Faster Cortex-A8 16-bit Multiplies

I did a small and fun assembler SIMD optimization job the last week. The target architecture was ARMv6, but since the code will run on the iPhone I tried to keep the code fast on the Cortex-A8 as well.

When I did some profiling on my BeagleBoard, and I got some surprising results: The code run a faster as it should. This was odd. Never happened to me.

Fast forward 5 hours and lots of micro-benchmarking:

The 16 bit multiplies SMULxy on the Cortex-A8 are a cycle faster than documented!

They take one cycle for issue and have a result-latency of three cycles (rule of thumb, it’s a bit more complicated than that).
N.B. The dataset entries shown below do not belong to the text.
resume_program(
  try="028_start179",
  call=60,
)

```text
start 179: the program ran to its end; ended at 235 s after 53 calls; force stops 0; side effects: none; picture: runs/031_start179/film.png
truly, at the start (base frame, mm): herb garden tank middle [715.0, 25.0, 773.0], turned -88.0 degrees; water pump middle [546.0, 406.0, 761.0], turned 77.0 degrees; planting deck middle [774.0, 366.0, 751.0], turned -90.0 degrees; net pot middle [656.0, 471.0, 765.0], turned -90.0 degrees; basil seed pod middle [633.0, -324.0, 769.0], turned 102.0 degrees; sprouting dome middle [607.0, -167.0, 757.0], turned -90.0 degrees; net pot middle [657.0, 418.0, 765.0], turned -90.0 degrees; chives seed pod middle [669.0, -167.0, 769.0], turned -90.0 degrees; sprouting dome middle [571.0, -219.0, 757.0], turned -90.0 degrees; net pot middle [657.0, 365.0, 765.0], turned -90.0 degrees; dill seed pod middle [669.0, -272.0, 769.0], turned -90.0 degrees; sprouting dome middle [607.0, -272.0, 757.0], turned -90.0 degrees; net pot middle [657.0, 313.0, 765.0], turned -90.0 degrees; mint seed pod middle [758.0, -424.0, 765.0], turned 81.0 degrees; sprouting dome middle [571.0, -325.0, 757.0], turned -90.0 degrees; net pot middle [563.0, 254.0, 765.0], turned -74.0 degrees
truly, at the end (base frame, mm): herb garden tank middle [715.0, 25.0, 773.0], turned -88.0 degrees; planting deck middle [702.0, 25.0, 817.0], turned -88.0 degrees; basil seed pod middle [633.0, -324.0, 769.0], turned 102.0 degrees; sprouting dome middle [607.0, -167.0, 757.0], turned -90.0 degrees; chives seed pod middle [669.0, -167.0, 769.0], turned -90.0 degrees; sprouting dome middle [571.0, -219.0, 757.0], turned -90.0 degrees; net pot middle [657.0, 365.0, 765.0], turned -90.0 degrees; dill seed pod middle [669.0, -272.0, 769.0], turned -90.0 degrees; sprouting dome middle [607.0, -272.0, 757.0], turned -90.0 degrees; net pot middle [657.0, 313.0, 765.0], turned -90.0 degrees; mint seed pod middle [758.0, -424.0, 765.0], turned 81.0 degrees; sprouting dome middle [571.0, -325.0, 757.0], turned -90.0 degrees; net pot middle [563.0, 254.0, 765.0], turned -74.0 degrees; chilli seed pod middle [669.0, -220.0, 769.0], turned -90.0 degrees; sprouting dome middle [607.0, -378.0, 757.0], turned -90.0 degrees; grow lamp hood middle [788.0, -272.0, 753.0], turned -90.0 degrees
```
And this applies to all variants of this instruction: SMULBB, SMULBT, SMULTT and SMULTB.

The multiply-accumulate variants of the 16 bit multiplies execute are as documented: Two cycles issue and three cycles result-latency.

This is nice. I have used the 16 bit multiplies a lot in the past but stopped to use them because I thought they offered no benefit over the more general MUL instruction on the Cortex-A8. The SMULxy multiplies mix very well with the ARMv6 SIMD multiplies. Both of them work on 16 bit integers but the SIMD instructions take a packed 16 bit argument while the SMULxy take only a single argument, and you can specify if you want the top or bottom 16 bits of each argument. Very flexible.

All this leads to nice code sequences. For example a three element dot-product of signed 16 bit quantities. Something that is used quite a lot for color-space conversion.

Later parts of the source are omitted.